Junho, 2020 - Edição 256

120 anos de nascimento de Gilberto Freyre

O tumultuado mês de março surpreendeu o mundo com a proliferação do Coronavírus (COVID-19), que afugentou o círculo terrestre, afastando tudo de todos. Dia 15 daquele mês, aniversário do mestre Gilberto Freyre, não foram realizadas as homenagens dedicadas aos 120 de nascimento do antropólogo e sociólogo, cultor das relações internacionais e regionais, desde quando vem acontecendo o caos epidêmico deste vírus avassalador

Dentro da minha atual quarentena, isolo-me em reclusão consentida. Com meus 94 anos, além de escrever, faço exercícios para melhorar os movimentos. No ano de 2000, para homenagear o amigo Gilberto Freyre, li o seu livro Casa Grande & Senzala, edição Maia Schmidt, Rio de Janeiro, 1933. A leitura sugestionou-me a fazer uma série de dez pinturas, incorporando os textos e ortografia desta primeira edição. Apena fiz partilhar o meu mundo de imagens plásticas, vivas, coloridas subjacentes ao livro. Com as Cenas Freyreanas, prestei a minha homenagem ao mestre amigo, pela passagem do centenário do seu nascimento, ele que, em vida, me fez tantas louvações, espontaneamente. Escreveu, em jornais do Recife e no Diário Popular de Lisboa, a crônica A propósito de Marly Mota. Gilberto não viu a série Freyreanas. Esse trabalho de pintura de cenas, antes, já havia produzido e dedicado ao grande Eça de Queiroz, “Cenas Ecianas” e a Mauro Mota, “Cenas Motianas”; que circularam em exposição no Museu do gabinete Português de Leitura do Recife, em galerias de Lisboa, Guimarães e Póvoa de Várzim

O livro À Mesa Com Gilberto Freyre, editado pelo SENAC, em parceria com a Fundação Joaquim Nabuco, na presidência de Fernando Freyre, resgata o gosto e o conhecimento culinário de pratos adaptados à mesa brasileira, ao paladar de Gilberto, um “bom garfo”. Organizado pelo sociólogo Raul Lody, traz relatos do próprio Lody, de Fernando Freyre, Sonia Freyre, da atuante jornalista Leda Rivas, e incluiu também a minha participação com O Solar de Santo Antonio de Apipucos, esfera ambiental de Gilberto Freyre. O mestre não dispensava os seus paletós de lã pied-de-poule, com certo charme contrastando com camisas e gravatas extravagantes, maneira muito sua. Era assim sorridente quando aparecia no patamar da escadaria da sua casa, acolhendo a mim e a Mauro Mota. Pelas salas, tão minhas conhecidas, entre os jacarandás, alguns assinados pelo mestre Beranger, havia uma especialíssima cadeira, peça adquirida por Gilberto, feita por encomenda para acomodar dona Rosa, mulher gorda, madrinha de Joaquim Nabuco, no Engenho Massangana, localizado no município do Cabo, Pernambuco. Gilberto, brincalhão, referindo-se à gorda cadeira, dizia: “Esta servirá à Magdalena.” Lula, o grande pintor, também sugeria para sua mulher, Lourdes. Nas paredes das inúmeras salas, muitos quadros de pintores pernambucanos: Cícero Dias, Lula Cardoso Ayres, Vicente do Rego Monteiro, os meus incluídos, os de Gilberto, com sua captação lírica dos seus calungas. Deu-me um quadro, com a figura de uma escrava. Desde então, está em lugar de destaque na minha sala. Por muito tempo perdi o meu nome de batismo, pois Gilberto chamava-me colega, por ele também ser pintor.

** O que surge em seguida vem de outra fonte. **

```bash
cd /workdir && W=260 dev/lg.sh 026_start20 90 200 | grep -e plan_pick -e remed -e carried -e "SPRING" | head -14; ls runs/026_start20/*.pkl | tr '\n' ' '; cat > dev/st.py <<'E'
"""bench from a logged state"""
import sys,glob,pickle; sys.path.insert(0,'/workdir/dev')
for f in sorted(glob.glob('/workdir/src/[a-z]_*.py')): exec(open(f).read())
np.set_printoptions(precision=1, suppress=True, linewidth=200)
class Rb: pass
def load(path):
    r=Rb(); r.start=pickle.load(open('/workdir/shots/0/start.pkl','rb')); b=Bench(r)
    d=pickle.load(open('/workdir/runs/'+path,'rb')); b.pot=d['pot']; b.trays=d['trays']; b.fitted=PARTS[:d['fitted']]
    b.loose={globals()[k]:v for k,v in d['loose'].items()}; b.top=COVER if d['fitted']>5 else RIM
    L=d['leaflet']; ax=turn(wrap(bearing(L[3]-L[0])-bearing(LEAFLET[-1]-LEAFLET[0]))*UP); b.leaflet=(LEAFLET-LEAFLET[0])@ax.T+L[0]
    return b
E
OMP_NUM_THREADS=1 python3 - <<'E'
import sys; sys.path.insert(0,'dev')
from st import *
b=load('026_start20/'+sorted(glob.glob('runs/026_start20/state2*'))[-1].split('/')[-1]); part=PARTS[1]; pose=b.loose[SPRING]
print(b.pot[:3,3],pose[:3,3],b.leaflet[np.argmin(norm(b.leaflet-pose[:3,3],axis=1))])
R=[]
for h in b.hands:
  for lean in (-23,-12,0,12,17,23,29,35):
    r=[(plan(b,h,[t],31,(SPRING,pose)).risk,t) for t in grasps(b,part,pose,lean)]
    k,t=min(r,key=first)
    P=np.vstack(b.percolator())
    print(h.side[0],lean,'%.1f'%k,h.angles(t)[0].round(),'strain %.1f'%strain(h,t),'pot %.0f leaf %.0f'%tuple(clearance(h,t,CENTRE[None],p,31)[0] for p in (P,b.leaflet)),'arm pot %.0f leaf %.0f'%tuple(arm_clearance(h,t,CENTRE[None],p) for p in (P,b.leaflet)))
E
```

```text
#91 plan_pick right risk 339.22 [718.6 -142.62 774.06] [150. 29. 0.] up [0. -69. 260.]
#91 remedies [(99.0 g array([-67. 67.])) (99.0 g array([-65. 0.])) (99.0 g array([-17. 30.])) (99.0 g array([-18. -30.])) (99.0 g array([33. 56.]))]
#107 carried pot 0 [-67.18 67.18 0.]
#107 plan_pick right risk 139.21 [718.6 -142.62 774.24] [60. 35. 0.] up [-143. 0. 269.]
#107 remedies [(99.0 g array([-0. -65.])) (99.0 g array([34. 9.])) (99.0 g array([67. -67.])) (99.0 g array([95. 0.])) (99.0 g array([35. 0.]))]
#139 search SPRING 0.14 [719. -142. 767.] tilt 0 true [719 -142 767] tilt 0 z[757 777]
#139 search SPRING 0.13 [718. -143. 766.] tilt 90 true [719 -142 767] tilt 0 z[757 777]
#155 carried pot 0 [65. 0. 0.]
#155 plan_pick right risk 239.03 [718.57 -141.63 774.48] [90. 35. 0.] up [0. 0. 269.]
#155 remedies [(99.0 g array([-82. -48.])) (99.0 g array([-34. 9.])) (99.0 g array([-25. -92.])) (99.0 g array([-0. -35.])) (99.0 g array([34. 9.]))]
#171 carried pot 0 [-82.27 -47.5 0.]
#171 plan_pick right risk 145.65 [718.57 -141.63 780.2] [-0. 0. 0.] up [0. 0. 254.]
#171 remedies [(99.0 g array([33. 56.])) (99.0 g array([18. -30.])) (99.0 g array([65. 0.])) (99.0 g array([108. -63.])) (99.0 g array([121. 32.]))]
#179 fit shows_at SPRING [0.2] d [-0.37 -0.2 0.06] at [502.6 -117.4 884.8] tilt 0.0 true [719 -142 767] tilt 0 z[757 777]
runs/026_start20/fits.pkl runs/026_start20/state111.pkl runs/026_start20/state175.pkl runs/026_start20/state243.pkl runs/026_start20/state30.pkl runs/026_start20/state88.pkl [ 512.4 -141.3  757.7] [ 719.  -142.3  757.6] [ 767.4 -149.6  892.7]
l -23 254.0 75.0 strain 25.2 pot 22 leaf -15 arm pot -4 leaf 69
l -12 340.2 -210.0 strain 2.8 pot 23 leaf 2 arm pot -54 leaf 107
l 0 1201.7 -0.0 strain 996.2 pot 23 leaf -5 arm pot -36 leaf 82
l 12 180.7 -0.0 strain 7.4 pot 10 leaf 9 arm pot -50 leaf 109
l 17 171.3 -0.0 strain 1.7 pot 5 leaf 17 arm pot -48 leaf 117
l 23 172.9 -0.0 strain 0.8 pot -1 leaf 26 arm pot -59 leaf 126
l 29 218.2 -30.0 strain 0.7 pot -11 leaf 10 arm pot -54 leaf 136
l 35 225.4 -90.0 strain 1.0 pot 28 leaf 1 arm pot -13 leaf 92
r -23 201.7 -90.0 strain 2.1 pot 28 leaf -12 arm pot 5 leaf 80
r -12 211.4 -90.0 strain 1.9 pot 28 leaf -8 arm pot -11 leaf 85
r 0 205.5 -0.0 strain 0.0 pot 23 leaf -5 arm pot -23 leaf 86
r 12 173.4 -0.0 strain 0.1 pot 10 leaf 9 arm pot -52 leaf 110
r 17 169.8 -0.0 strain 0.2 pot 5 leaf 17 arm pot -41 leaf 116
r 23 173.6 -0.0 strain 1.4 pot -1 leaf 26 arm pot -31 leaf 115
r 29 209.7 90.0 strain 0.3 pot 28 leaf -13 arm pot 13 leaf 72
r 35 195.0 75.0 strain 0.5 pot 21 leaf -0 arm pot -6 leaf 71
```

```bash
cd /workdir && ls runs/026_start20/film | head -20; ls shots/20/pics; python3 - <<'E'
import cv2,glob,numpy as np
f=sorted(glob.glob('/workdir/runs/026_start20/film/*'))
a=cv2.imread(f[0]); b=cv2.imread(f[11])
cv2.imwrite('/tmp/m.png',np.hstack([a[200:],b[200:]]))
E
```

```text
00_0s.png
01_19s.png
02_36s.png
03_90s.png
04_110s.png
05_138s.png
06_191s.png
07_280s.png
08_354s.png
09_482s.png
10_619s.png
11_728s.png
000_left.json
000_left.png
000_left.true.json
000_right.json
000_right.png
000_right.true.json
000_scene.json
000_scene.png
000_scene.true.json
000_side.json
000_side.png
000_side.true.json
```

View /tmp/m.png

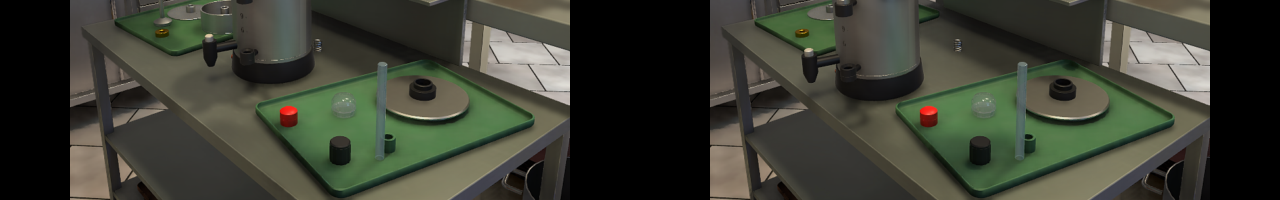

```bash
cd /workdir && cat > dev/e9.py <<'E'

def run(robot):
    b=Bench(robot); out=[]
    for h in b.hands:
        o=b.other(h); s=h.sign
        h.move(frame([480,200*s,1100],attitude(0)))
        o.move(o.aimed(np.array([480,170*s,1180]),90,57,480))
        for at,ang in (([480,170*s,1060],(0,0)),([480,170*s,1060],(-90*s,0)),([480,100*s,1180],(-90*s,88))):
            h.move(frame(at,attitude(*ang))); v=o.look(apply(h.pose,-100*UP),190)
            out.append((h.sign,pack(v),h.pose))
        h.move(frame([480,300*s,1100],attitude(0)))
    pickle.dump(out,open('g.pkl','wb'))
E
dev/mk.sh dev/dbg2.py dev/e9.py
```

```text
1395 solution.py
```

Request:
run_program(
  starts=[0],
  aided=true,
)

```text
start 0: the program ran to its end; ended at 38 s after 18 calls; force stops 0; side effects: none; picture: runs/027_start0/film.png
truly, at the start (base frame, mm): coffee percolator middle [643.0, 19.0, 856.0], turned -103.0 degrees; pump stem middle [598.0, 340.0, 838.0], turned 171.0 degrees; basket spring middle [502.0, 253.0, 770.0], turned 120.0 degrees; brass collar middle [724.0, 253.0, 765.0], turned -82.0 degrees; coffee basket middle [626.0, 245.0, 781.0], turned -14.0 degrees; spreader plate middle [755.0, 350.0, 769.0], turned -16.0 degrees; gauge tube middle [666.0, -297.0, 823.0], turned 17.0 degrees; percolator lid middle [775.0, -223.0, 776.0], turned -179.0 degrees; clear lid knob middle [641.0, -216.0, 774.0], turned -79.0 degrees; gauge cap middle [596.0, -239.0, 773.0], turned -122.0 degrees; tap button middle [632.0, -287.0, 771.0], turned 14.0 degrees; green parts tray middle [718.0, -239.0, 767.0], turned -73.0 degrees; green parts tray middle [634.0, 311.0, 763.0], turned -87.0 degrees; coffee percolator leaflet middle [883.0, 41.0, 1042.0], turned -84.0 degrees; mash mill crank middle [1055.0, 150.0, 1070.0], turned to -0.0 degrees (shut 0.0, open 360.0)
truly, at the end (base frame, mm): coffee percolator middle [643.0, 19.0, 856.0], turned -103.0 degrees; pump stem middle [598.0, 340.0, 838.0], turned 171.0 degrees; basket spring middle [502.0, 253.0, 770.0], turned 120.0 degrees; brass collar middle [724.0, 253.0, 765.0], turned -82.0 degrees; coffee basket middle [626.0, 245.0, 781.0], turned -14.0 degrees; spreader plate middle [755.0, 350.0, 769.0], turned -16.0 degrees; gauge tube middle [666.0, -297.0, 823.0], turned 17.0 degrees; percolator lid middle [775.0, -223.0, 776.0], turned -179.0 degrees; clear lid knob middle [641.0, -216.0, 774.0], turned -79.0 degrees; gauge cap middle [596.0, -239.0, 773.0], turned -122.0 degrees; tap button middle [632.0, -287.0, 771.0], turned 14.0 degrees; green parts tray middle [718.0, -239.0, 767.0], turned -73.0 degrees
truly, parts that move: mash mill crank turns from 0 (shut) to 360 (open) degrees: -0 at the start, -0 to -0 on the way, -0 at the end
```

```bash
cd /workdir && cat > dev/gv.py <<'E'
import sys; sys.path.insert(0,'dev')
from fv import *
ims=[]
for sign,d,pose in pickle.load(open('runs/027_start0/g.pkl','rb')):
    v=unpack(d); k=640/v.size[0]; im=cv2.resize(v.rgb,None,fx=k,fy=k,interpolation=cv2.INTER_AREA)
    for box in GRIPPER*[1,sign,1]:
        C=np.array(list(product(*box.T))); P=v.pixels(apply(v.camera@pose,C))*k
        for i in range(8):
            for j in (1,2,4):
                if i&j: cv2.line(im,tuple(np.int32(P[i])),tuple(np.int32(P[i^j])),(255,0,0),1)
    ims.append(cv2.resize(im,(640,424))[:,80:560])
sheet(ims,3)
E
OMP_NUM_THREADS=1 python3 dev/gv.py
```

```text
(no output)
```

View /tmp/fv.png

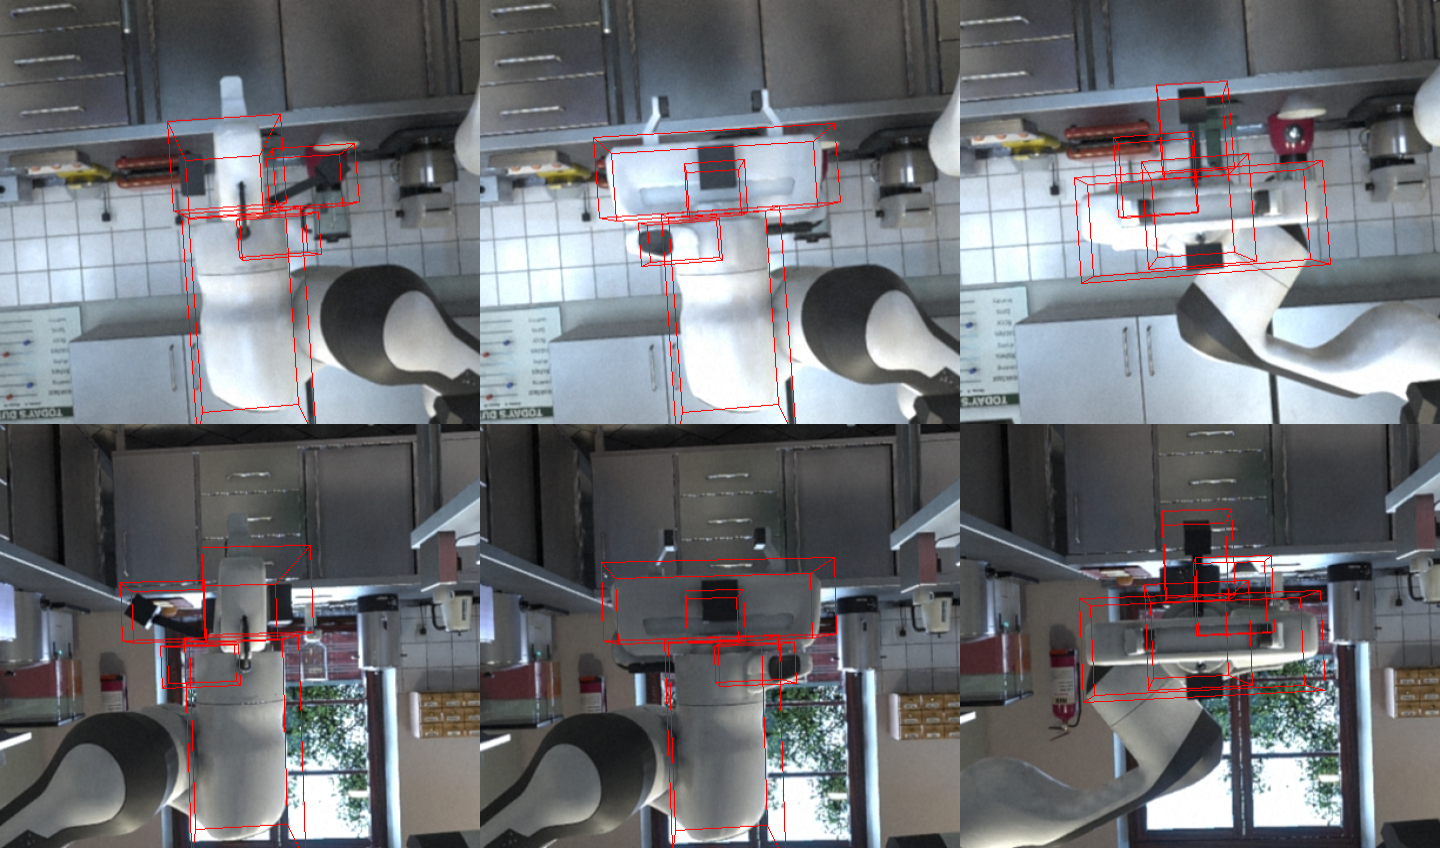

almoço. Gilberto, anfitrião, servindo o seu célebre conhaque de pitangas, dizia ser feito com fórmula secreta, em ritual quase maçônico. À mesa, bons vinhos, boas conversas e o pirão de cozido, prato predileto de Gilberto, que admitia como Nabuco: “nada mais brasileiro que o pirão!” Depois do almoço, ficávamos no terraço em cadeiras preguiçosas e bancos que rodeavam o jardim. Do sítio, vinham os cheiros das resinas das plantas e o canto das cigarras, em final da tarde. Por exigências de Gilberto, não íamos embora tão cedo. Gostava de saber das novidades de sondar segredos. Entre nós, o riso corria largamente com caçoadas irreverentes de Mauro e Gilberto, mestres no assunto. Os dois vinham algum tempo escolhendo e preenchendo o “time dos chatos” do Recife, tenho-os guardado “a sete chaves”.

Resta-me louvar os 120 anos de nascimento do mestre Gilberto Freyre, que trouxe aos amigos uma privilegiada convivência, fazendo-me relembrar as aprazíveis rodas de conversas em tempos sem quarentena.